Congress called on to create national biosurveillance capability

The U.S. Government Accountability Office has reported to Congress that the effort to create a national biosurveillance capability needs a coordinated strategy and designated leadership.

A June 2010 report by the Accountability Office states that federal agencies with biosurrveillance responsibilities - the Departments of Homeland Security, Health and Human Services and Agriculture - have all begun the process of developing their individual capacities. The departments have developed personnel, training, equipment and systems that could, if harnessed appropriately, support the detection and awareness of emerging biological threats, particularly a terrorist attack using biological weapons.

“While national biodefense strategies have been developed to address biological threats such as pandemic influenza, there is neither a comprehensive national strategy nor a focal point with the authority and resources to guide the effort to develop a national biosurveillance capability,” the GAO report states.

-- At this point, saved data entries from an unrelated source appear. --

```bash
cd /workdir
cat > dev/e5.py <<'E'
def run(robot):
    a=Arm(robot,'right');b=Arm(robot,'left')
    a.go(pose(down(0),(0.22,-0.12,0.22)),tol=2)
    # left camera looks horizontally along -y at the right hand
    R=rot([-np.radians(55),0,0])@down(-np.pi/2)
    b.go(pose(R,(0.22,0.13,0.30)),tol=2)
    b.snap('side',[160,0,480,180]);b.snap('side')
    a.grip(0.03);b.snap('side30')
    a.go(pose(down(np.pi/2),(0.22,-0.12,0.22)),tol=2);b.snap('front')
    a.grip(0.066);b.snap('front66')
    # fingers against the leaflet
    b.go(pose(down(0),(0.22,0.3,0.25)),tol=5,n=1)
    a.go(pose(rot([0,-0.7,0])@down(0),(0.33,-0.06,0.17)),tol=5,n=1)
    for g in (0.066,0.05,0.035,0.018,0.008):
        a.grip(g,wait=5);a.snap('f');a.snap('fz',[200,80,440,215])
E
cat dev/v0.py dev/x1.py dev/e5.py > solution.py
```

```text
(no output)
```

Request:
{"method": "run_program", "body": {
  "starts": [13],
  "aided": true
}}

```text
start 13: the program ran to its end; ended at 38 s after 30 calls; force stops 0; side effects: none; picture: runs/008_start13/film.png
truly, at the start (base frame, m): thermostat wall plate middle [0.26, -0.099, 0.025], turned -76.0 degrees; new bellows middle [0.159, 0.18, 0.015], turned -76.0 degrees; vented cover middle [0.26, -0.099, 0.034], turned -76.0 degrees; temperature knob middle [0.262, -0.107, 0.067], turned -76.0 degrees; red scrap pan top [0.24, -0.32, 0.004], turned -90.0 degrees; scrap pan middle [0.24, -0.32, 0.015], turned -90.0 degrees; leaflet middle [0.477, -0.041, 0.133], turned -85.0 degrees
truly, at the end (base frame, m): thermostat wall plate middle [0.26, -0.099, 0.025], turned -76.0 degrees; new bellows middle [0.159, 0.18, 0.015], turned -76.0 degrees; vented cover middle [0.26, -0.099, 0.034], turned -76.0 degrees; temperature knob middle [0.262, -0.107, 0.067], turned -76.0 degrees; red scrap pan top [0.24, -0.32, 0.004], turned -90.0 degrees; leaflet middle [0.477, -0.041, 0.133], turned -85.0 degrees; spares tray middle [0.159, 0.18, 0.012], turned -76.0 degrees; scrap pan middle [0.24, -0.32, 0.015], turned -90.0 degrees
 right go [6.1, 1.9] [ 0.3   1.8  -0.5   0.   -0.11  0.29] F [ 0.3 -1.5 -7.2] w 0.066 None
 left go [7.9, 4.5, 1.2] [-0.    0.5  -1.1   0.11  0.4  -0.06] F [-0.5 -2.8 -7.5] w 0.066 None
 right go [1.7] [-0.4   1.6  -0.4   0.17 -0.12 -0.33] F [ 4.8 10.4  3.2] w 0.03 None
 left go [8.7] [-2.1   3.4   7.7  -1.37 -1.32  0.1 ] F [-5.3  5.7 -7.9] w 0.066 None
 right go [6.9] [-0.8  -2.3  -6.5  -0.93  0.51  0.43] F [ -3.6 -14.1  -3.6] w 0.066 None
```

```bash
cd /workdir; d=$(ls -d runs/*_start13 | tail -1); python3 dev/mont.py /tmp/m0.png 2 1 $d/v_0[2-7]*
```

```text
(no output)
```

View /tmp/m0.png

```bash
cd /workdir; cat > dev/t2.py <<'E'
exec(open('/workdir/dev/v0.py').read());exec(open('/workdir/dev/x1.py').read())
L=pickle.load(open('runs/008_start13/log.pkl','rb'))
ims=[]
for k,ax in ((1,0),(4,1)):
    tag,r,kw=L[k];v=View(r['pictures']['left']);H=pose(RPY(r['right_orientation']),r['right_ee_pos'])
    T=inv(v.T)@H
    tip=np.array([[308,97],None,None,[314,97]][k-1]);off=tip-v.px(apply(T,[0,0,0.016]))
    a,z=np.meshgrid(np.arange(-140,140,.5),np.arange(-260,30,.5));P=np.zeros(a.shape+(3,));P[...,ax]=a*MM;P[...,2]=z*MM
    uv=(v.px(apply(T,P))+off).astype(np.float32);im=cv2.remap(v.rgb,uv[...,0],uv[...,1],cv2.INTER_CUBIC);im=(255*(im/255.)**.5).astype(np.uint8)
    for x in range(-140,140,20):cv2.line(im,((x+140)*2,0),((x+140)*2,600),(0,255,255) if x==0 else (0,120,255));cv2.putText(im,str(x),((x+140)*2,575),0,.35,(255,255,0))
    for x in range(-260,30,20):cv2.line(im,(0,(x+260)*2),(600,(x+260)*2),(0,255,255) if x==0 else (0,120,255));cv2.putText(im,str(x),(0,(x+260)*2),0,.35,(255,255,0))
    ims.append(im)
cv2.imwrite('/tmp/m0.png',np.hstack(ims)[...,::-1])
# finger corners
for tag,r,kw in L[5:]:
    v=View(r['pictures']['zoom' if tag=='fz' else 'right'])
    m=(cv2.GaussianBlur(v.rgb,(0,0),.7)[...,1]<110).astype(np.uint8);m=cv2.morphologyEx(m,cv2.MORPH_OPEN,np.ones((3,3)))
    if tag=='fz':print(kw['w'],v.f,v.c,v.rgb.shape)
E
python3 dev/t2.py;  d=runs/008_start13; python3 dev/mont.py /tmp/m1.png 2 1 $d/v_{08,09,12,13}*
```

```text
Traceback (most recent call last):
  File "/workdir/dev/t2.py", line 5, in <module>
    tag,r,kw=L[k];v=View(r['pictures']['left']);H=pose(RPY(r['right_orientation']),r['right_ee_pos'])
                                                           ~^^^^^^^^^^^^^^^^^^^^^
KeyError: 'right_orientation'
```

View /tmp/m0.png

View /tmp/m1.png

The current framework, the report says, does not help to identify and prioritize investments in the area.

The GAO concludes that national leadership and a national strategy are critical because, under the current system, resources are distributed across several federal agencies, making cooperation more difficult and untimely.

A single source for leadership would mean a single organization that has sufficient time, responsibility, control and resources to identify the scope of threats, define costs and investment needs and integrate the work of the various agencies that are currently responsible for developing national biosurveillance. To that end, the GAO recommends the establishment of an interagency council or a biosurveillance director.